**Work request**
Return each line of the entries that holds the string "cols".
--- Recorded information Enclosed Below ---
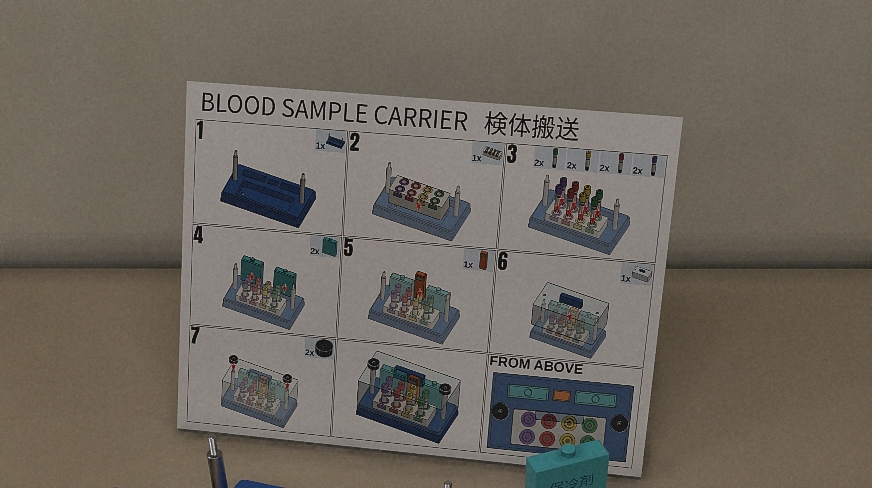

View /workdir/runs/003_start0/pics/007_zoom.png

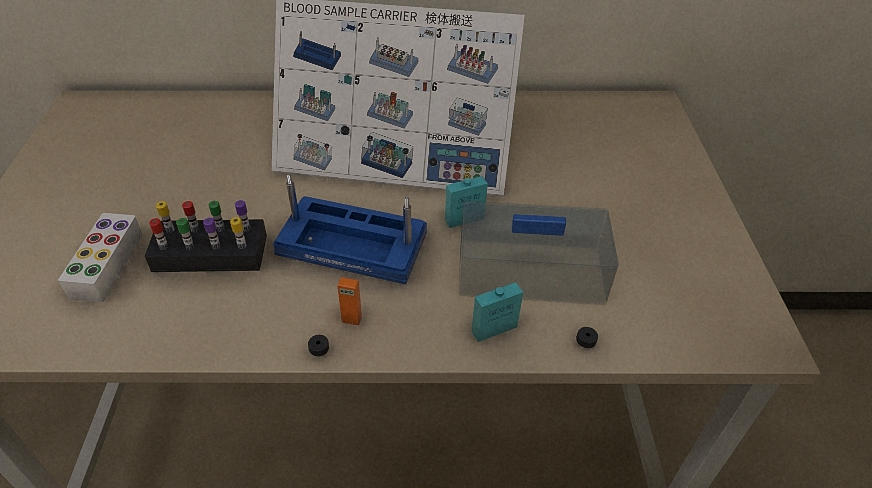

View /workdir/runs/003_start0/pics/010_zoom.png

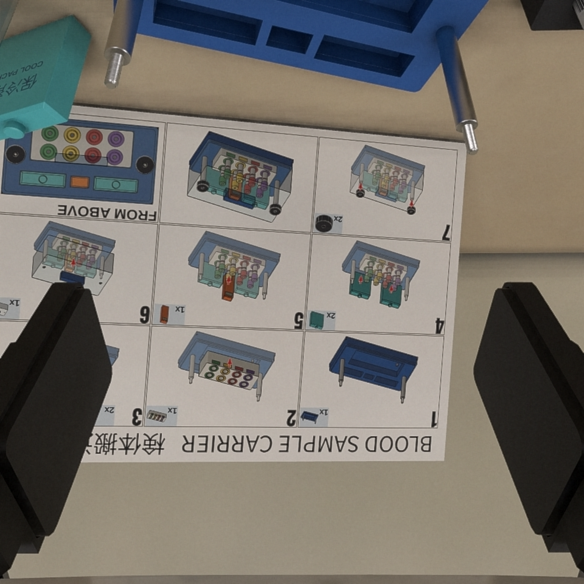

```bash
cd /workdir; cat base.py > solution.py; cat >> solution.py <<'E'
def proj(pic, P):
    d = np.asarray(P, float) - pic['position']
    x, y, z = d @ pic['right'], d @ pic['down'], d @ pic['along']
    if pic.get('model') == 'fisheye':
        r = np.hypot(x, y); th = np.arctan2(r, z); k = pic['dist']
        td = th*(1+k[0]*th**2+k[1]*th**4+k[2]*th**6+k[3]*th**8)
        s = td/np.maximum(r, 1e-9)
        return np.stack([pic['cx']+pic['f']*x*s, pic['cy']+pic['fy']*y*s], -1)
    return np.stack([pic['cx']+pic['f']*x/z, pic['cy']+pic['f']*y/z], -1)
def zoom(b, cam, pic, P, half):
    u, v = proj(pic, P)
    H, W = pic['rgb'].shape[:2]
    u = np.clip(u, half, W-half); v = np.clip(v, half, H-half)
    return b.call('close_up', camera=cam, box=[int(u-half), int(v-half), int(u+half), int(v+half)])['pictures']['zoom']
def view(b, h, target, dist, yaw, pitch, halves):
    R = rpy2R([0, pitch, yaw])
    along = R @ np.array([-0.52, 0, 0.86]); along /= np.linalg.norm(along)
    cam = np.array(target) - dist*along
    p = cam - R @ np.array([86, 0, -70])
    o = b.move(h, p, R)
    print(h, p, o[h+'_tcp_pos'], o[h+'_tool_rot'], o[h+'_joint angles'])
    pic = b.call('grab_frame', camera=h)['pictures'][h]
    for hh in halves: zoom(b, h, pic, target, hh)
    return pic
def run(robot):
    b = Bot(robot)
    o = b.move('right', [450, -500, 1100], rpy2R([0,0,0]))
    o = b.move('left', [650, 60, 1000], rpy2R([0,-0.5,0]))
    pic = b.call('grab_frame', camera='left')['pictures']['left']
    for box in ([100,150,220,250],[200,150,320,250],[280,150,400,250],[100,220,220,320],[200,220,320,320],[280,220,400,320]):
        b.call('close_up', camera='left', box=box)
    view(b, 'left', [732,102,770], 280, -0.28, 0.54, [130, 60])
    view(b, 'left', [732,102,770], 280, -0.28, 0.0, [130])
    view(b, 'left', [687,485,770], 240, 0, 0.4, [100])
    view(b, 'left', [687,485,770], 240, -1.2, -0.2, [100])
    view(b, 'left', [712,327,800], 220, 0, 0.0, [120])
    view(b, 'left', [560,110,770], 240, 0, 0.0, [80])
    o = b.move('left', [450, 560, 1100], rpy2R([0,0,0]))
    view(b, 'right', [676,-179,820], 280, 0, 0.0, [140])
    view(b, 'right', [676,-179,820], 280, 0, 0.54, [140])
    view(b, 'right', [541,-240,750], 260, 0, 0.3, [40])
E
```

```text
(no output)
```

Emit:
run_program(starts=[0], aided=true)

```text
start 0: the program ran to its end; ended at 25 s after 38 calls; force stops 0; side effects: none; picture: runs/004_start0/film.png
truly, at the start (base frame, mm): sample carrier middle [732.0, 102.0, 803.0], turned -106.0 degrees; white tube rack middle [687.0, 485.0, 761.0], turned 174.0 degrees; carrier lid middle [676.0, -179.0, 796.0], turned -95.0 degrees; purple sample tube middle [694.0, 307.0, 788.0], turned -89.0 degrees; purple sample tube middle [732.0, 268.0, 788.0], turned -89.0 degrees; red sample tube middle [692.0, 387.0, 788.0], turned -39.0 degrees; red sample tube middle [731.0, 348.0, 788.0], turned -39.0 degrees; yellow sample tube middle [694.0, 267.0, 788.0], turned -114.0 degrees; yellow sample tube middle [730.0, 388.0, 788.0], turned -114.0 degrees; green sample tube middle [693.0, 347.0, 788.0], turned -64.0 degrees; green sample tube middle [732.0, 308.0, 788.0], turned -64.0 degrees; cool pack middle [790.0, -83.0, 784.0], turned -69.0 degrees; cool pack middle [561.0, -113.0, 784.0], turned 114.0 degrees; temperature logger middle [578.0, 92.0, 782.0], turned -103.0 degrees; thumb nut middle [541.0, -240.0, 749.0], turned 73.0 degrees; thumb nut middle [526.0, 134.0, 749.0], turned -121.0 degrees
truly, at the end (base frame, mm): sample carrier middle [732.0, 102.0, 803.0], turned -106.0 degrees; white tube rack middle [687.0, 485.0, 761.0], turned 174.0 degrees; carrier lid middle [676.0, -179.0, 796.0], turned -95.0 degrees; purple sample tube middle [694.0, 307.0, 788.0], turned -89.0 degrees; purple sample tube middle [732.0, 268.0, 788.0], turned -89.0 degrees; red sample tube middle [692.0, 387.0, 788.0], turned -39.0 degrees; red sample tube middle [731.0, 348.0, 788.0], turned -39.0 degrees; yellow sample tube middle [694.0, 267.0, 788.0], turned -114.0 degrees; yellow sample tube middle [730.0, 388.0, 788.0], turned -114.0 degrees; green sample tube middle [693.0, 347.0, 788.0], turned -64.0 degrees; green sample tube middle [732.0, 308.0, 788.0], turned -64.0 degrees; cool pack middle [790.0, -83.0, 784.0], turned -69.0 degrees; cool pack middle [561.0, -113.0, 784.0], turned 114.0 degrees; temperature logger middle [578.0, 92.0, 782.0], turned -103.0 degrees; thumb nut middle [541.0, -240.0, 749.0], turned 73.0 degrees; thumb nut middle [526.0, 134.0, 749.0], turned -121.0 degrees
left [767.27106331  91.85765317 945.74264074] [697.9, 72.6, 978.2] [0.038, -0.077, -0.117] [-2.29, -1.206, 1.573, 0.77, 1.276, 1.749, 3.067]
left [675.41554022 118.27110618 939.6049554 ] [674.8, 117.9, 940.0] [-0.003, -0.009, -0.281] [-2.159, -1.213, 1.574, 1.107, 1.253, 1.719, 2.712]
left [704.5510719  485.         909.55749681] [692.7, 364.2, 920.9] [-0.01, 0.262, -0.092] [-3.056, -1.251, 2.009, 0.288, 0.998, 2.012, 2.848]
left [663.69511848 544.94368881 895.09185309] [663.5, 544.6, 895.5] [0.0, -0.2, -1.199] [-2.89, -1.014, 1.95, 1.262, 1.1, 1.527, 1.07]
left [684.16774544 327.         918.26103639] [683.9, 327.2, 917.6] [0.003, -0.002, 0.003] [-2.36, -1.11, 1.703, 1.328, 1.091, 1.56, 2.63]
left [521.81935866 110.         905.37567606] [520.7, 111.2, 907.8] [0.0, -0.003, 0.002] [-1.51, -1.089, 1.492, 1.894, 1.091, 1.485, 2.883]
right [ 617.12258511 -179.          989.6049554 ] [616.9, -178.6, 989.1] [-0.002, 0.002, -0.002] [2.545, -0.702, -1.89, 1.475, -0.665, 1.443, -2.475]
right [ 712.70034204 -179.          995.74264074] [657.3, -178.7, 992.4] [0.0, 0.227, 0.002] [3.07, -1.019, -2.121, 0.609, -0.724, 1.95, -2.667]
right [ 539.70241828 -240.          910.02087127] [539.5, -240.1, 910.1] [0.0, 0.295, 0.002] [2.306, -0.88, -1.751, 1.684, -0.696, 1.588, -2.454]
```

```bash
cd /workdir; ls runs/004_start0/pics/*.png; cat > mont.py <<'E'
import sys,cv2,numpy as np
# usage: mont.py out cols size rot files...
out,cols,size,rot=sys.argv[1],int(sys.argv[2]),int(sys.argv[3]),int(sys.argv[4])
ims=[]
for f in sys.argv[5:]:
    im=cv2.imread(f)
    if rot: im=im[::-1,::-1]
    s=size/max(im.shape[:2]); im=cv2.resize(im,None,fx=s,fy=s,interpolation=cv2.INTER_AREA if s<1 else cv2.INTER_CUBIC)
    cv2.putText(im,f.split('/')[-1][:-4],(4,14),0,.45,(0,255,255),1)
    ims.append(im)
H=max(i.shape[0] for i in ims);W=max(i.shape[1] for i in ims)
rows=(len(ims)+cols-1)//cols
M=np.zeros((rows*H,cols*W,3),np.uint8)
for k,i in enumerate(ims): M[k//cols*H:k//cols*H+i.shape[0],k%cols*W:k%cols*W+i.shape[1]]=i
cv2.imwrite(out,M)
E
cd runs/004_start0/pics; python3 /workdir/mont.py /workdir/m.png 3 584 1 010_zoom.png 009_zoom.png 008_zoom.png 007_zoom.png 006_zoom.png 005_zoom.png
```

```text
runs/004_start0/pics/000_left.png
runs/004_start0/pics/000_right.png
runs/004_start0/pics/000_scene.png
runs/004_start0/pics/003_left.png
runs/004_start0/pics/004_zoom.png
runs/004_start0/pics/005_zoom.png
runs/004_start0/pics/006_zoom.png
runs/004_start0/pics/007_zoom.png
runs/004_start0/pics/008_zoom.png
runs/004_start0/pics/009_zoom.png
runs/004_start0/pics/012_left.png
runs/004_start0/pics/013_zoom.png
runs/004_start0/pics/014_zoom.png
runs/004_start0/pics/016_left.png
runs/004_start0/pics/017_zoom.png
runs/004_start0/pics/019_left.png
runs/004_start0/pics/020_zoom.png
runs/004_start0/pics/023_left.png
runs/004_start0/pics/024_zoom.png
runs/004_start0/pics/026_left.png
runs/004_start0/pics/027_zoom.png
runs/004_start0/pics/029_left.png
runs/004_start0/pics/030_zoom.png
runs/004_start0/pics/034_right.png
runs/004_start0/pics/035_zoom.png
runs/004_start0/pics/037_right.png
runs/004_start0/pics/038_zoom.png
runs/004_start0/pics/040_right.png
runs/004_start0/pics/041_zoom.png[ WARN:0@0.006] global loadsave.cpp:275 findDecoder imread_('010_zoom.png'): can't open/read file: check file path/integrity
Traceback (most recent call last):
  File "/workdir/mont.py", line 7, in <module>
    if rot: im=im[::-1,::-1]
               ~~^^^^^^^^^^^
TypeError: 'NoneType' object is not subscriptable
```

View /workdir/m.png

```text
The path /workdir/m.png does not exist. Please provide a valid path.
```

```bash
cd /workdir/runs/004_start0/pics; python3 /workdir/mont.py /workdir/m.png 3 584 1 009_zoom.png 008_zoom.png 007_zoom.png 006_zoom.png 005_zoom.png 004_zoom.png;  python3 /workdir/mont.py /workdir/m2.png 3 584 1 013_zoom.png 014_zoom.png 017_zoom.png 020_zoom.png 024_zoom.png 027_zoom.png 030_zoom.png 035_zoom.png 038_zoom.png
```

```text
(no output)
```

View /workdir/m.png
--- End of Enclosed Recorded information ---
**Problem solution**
# usage: mont.py out cols size rot files...
out,cols,size,rot=sys.argv[1],int(sys.argv[2]),int(sys.argv[3]),int(sys.argv[4])
rows=(len(ims)+cols-1)//cols
M=np.zeros((rows*H,cols*W,3),np.uint8)
for k,i in enumerate(ims): M[k//cols*H:k//cols*H+i.shape[0],k%cols*W:k%cols*W+i.shape[1]]=i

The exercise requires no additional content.